Una vez participaba en una fastuosa conferencia de prensa internacional para la presentación de uno de sus libros, en el que solicitaba para la Iglesia Católica todo lo que ahora repite que espera de un nuevo papa. Es decir, sacerdotes casados, sacerdotisas, divorciados vueltos a casar, veneración de los homosexuales, anticoncepción libre, aceptación del aborto, párrocos y obispos elegidos democráticamente, cismáticos y herejes puestos como modelos, ateos, agnósticos y paganos considerados maestros de vida y pensamiento, de los cuales hay que aprender todo? A mi lado, lo escuchaba un pastor protestante que, al finalizar, tomó la palabra: "Muy lindo y edificante, profesor Küng.

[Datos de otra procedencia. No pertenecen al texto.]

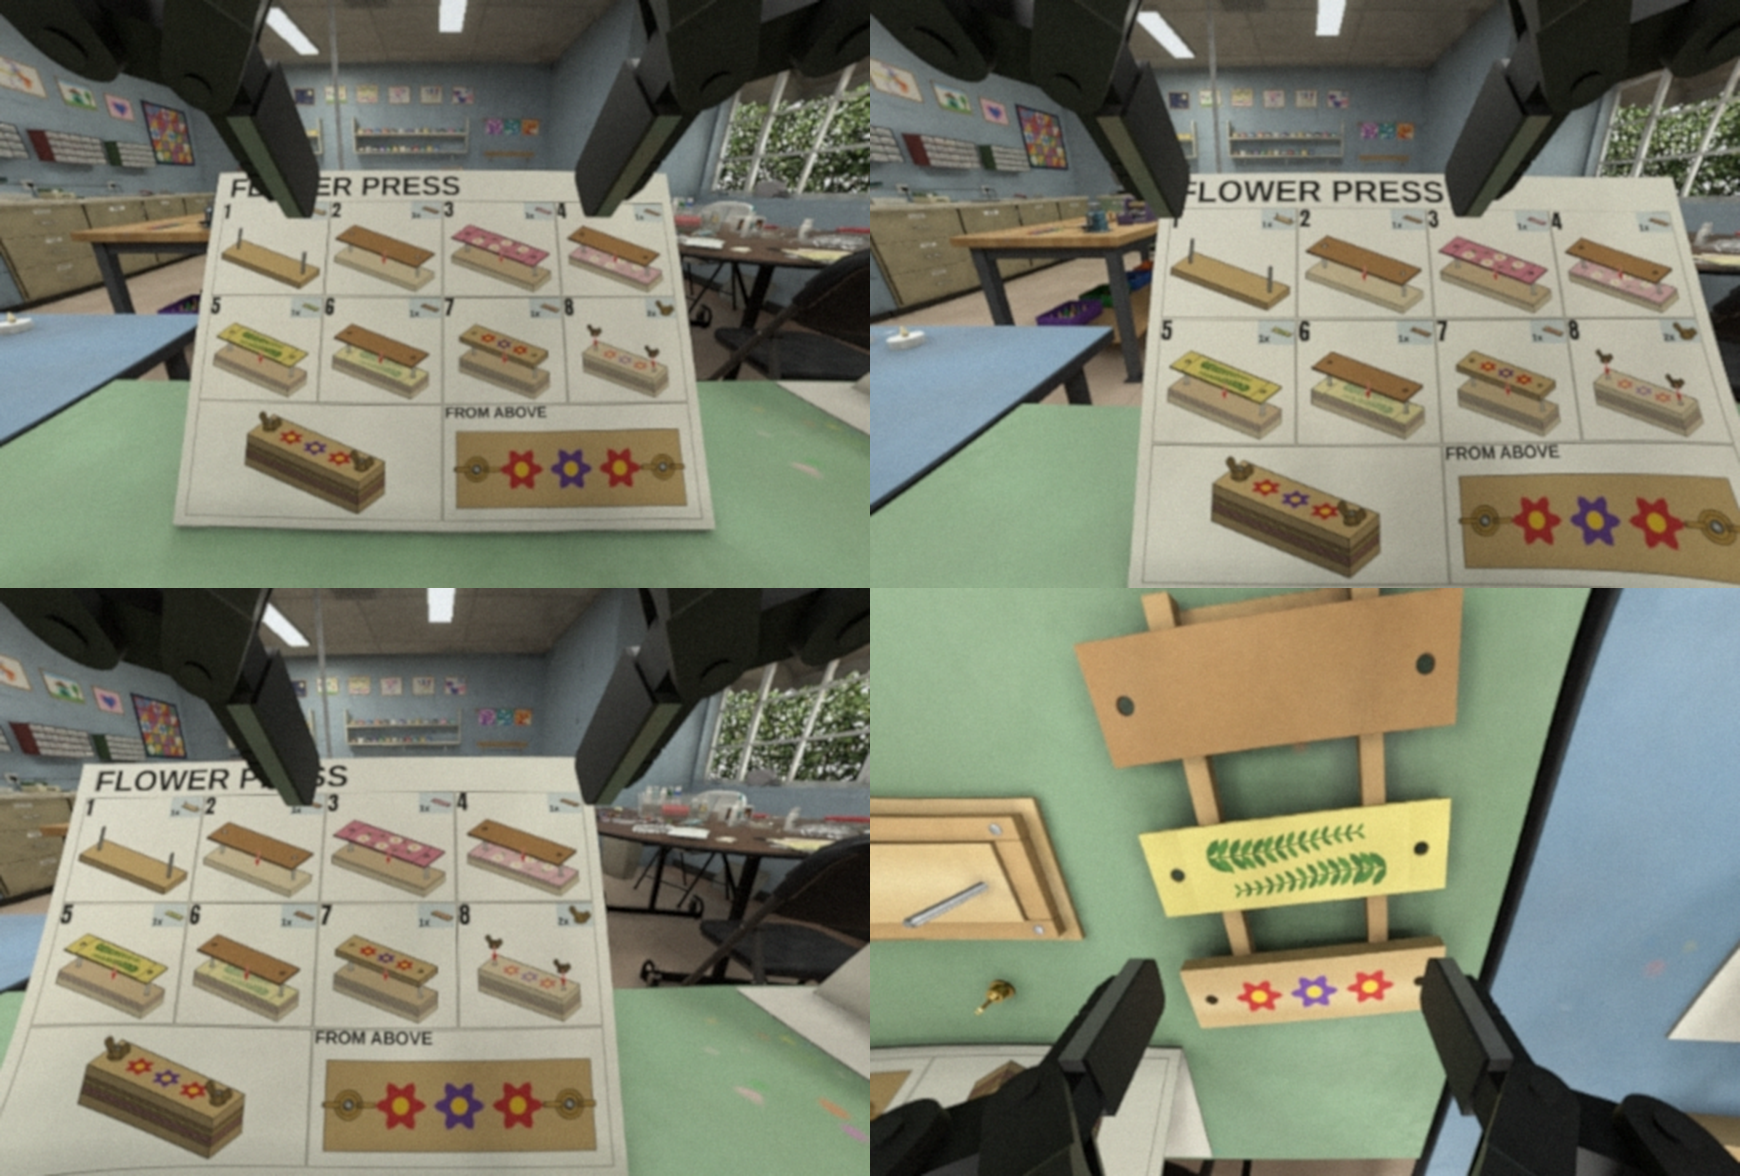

Pero dígame: ¿cómo puede ser que nosotros, los protestantes, todo eso ya lo tenemos desde hace mucho y sin embargo nuestros templos están más vacíos que vuestras iglesias?". El profesor no respondió a esa pregunta.

 

Veo ahora en esta síntesis malévola del pontificado que el pecado imperdonable de Juan Pablo II sería no haber integrado a la Iglesia Católica los pedidos de la Reforma. ¿Es posible que los viajes que hizo Küng por el mundo no le hayan mostrado que el único protestantismo que hoy parece tener futuro es el agresivo e intolerante de los ecumenismos, representado por miles de sectas y pequeñas iglesias? ¿Se puede hoy proponer para la Iglesia romana medidas que la Reforma ha adoptado hace casi cinco siglos y cuyos resultados están ante la vista de quien los sepa ver?

 

Un éxodo importante

 

En promedio, cada año diez mil anglicanos solicitan entrar en la Iglesia Católica. No hace mucho el arzobispo de Londres ordenó sacerdotes católicos a decenas de pastores anglicanos. Son hermanos y hermanas cuyo paso fue provocado por la decisión de la jerarquía anglicana de ordenar mujeres, decisión que no les aportó a ellos ningún católico (y -¡atención!- ninguna mujer católica), mientras que ha provocado un éxodo importante hacia el catolicismo.

 

Los hechos, profesor Küng, ¿no prueban exactamente lo contrario de sus teorías? ¿Qué nos dice, por ejemplo, de Holanda, que antes del Concilio era, quizás, el país del mundo con la más fervorosa vida católica y que luego cumplió en todo lo posible con las reformas que usted invoca y en poco tiempo fue reducida a un desierto donde las iglesias que no caen en ruinas son transformadas en supermercados, en pornoshops, en hamburgueserías? ¿Jamás nadie le ha revelado que si la más católica de las comunidades, la latinoamericana, se está pasando rápida y masivamente a sectas protestantes enloquecidas o si se vuelve a los cultos afroamericanos es justamente porque cierto clero católico dice haber elegido a los pobres, mientras que los pobres no lo han elegido a él?

 

 

Más que defender este largo pontificado de la catarata de acusaciones sin misericordia y sin lucidez que arrojaron en su contra, es necesario mostrar cómo las alternativas "a la Küng" no son en absoluto un remedio adecuado a los problemas de la Iglesia. Son problemas que existen, como siempre han existido, pero que para ser afrontados exigen algo bien diferente de las recetas de un "modernismo" ideológico que la historia ha superado, mostrando sus límites y sus riesgos.

 

Vittorio Messori es un periodista y escritor italiano, especializado en cuestiones eclesiásticas.